Voici quelques enseignements clés recommandés aux associations pour renforcer leur posture de cybersécurité :

  • Une gestion efficace des risques de violation de données implique à la fois des éléments technologiques et humains. Les associations devraient tirer parti des cadres et des recommandations existants pour mettre en place des politiques adaptées.
  • Les solutions technologiques viennent compléter la mise en œuvre d'un chiffrement robuste, de l'authentification multifacteur, d'audits de sécurité réguliers, de sauvegardes rigoureuses et de contrôles d'accès stricts afin de protéger les informations sensibles.
  • De plus, il est essentiel de favoriser une culture de sensibilisation à la sécurité fondée sur la confiance. Les employés doivent être formés à reconnaître les menaces potentielles et à comprendre l'importance de protéger les données. Développer une culture de sécurité forte, où chacun se sent responsable de la cybersécurité, peut réduire considérablement le risque de violations et renforcer la résilience.
  • Les associations peuvent apprendre les unes des autres et organiser des ateliers et des simulations réguliers pour se tenir mutuellement informées des dernières tactiques de cybercriminalité et des meilleures pratiques de sécurité.
  • Les gouvernements offrent de nombreuses ressources, telles que Cyber Essentials au Royaume-Uni ou le NIST Cybersecurity Framework aux États-Unis. Par ailleurs, de nombreux fournisseurs de cybersécurité de confiance proposent des tarifs préférentiels pour les associations à but non lucratif.

Conclusion

À mesure que leur patrimoine numérique s'étend, les associations à but non lucratif doivent faire de la cybersécurité une priorité en tant que risque d'entreprise. Bien que les fonds soient souvent limités, investir dans la formation et des outils de sécurité essentiels tels que la protection des emails et des domaines peut prévenir des incidents coûteux affectant la confiance et la réputation. Explorer des partenariats et des subventions spécifiquement destinés à la cybersécurité peut également fournir des ressources supplémentaires. Pour atténuer les risques liés aux services tiers, les associations peuvent chercher à effectuer des évaluations de risques approfondies et une diligence raisonnable avant de collaborer avec des fournisseurs.

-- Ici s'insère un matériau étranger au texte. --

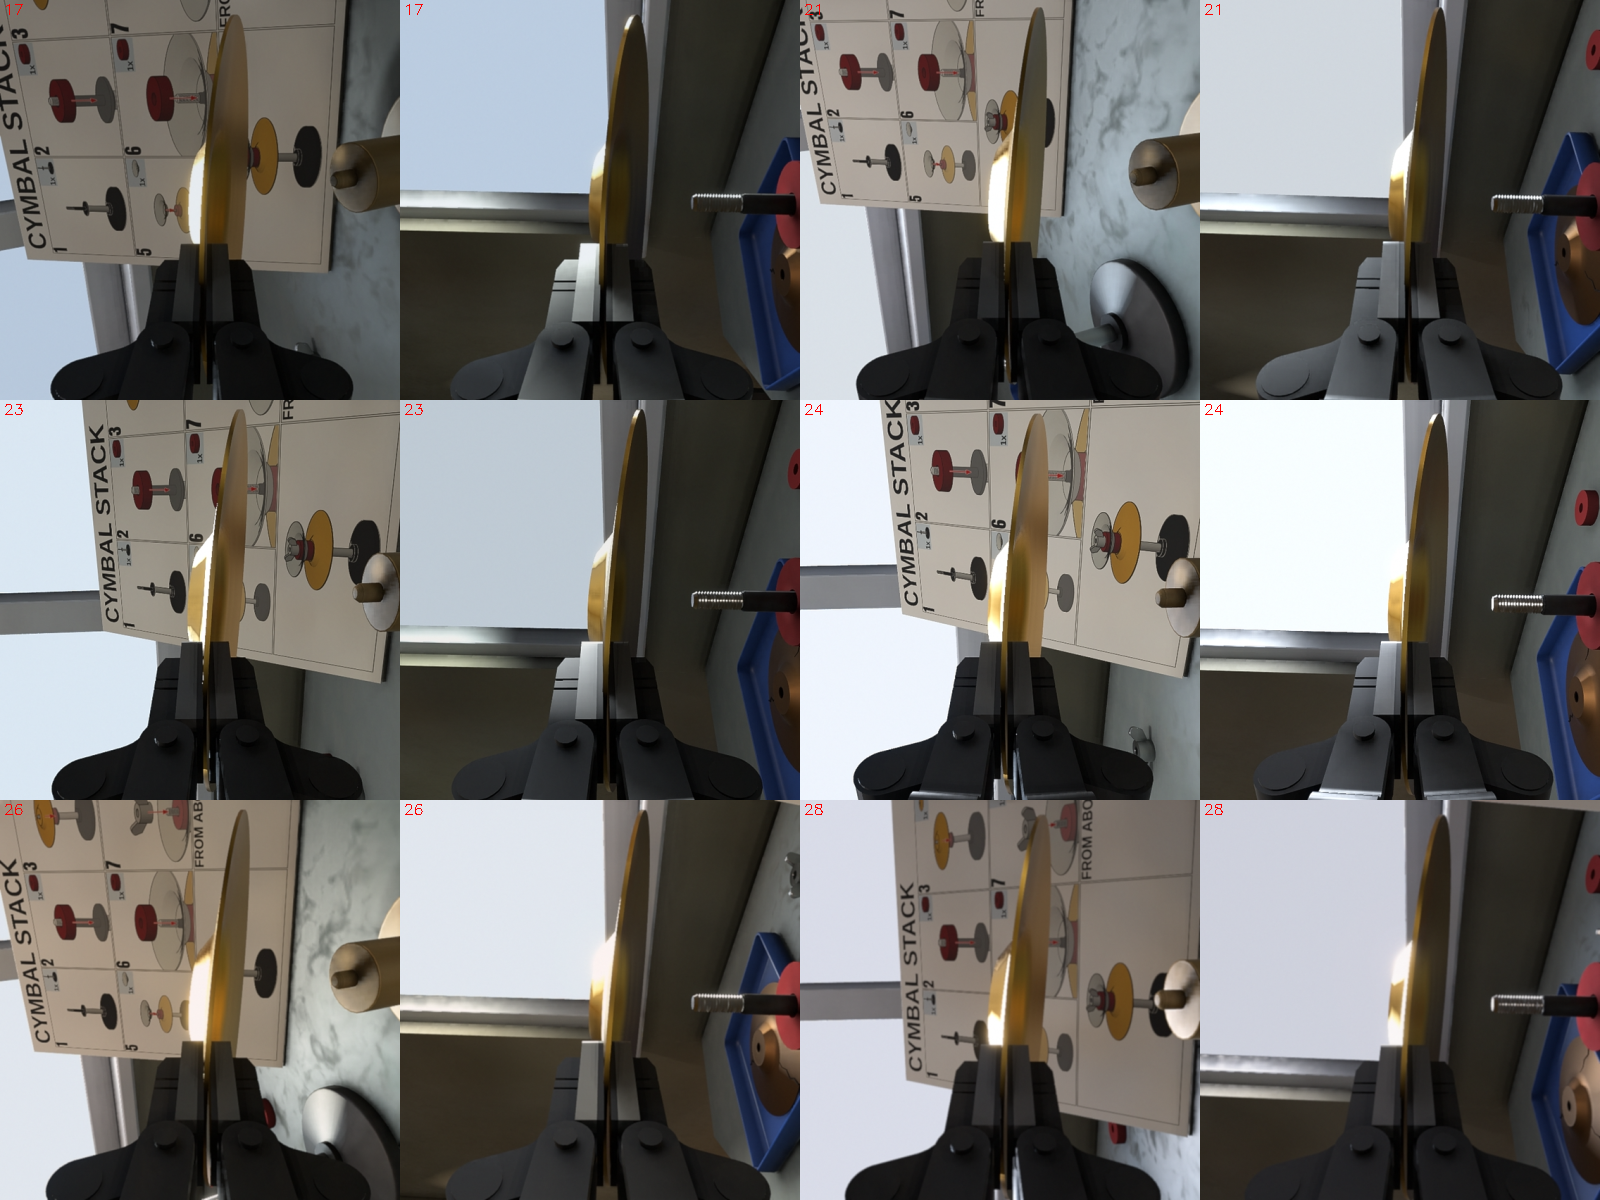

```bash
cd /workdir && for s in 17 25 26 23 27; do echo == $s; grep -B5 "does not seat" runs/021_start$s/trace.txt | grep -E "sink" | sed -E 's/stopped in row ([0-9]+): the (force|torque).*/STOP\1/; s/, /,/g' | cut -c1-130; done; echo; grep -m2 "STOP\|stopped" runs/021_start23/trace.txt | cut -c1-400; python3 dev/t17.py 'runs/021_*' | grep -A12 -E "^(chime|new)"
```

Les associations peuvent également envisager de souscrire une assurance responsabilité cybernétique, mais cela nécessite une évaluation minutieuse des risques et des besoins spécifiques de l'organisation. Des facteurs tels que l'impact financier potentiel des incidents cyber, les mesures de sécurité existantes et la tolérance globale au risque de l'organisation devraient orienter cette décision. N'oubliez pas : l'assurance peut constituer un filet de sécurité précieux, mais elle doit compléter, et non remplacer, de bonnes pratiques de cybersécurité.

Alors que des associations comme Save the Children poursuivent leur travail essentiel, la protection des données sensibles et le maintien de la confiance sont primordiaux. En abordant les défis multiples de la cybersécurité grâce à une défense approfondie, une planification stratégique, la formation des employés, des moyens techniques et une gestion rigoureuse des risques, les associations à but non lucratif peuvent mieux se protéger et assurer la continuité de leurs missions vitales.